TintaOtentik.co – Direktur Utama LKBN Antara, Akhmad Munir, menegaskan bahwa Revisi Undang-Undang (RUU) Penyiaran harus tetap melindungi kebebasan pers serta hak berekspresi. Ia menyoroti bahwa kebebasan pers telah dijamin dalam Undang-Undang Nomor 40 Tahun 1999 tentang Pers, sehingga regulasi penyiaran tidak boleh menghambat praktik jurnalisme yang independen dan berkualitas.
“RUU Penyiaran harus tetap menjamin penyelenggaraan kebebasan pers, hak kebebasan berekspresi, dan kemerdekaan berpendapat,” ujar Munir dalam rapat dengar pendapat bersama Komisi I DPR RI terkait pembahasan RUU Penyiaran, Senin (10/3/2025).
Dalam kesempatan tersebut, Munir juga menyoroti pentingnya regulasi yang mendukung model bisnis penyiaran yang lebih adil dalam persaingan pasar digital global. Menurutnya, hal ini diperlukan untuk menjaga keberlanjutan industri penyiaran nasional.
Selain itu, ia mendorong agar RUU Penyiaran mengatur kewajiban bagi platform digital global untuk tunduk pada regulasi penyiaran Indonesia, terutama dalam hal distribusi konten jurnalistik.

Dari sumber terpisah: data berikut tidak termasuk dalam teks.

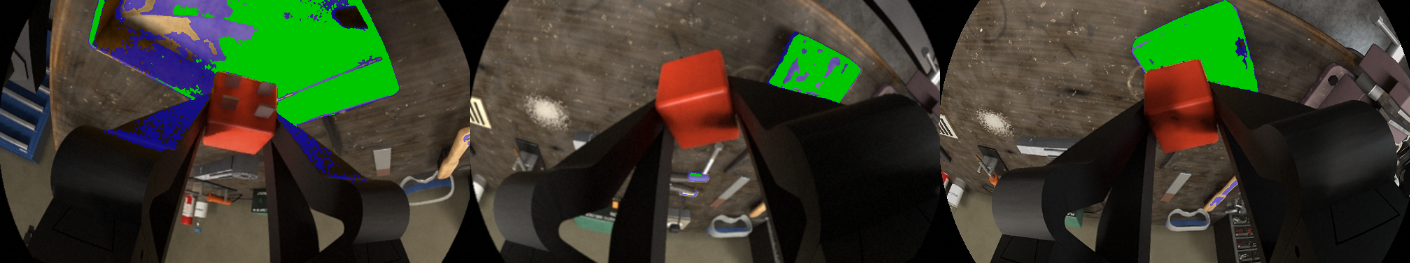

“Mewajibkan platform digital global untuk melakukan verifikasi sumber berita dan bekerja sama dengan kantor berita negara. Kemudian regulasi terkait penyebaran konten berita produksi asing terutama yang memengaruhi stabilitas politik, ekonomi, dan sosial di Indonesia,” jelas Munir.
Sebelumnya, DPR telah menyepakati sebanyak 41 rancangan dan revisi undang-undang (RUU) yang akan masuk dalam Program Legislasi Nasional (Prolegnas) prioritas tahun 2025. Salah satu yang menjadi prioritas pembahasan adalah RUU Penyiaran yang diusulkan oleh Komisi I DPR RI.
RUU Penyiaran ini sebenarnya telah bergulir sejak periode DPR RI 2019-2024, namun hingga kini belum mencapai tahap pengesahan. Pada awal 2024, draf RUU ini sempat menjadi sorotan publik karena dinilai berpotensi mengancam kebebasan pers.
Salah satu poin yang menuai kritik adalah pelarangan penayangan eksklusif jurnalistik investigasi yang tertuang dalam Pasal 50B ayat (2) draf RUU versi Maret 2024. Sementara itu, Pasal 50B ayat (3) mengatur sanksi bagi pelanggar ketentuan tersebut, mulai dari teguran tertulis, pemindahan jam tayang, pengurangan durasi siaran, penghentian sementara siaran, denda, hingga rekomendasi pencabutan izin penyelenggaraan penyiaran (IPP).
Selain itu, Pasal 50B ayat (4) juga menyebutkan bahwa pengisi siaran dapat dikenakan sanksi berupa teguran dan/atau larangan tampil di media penyiaran.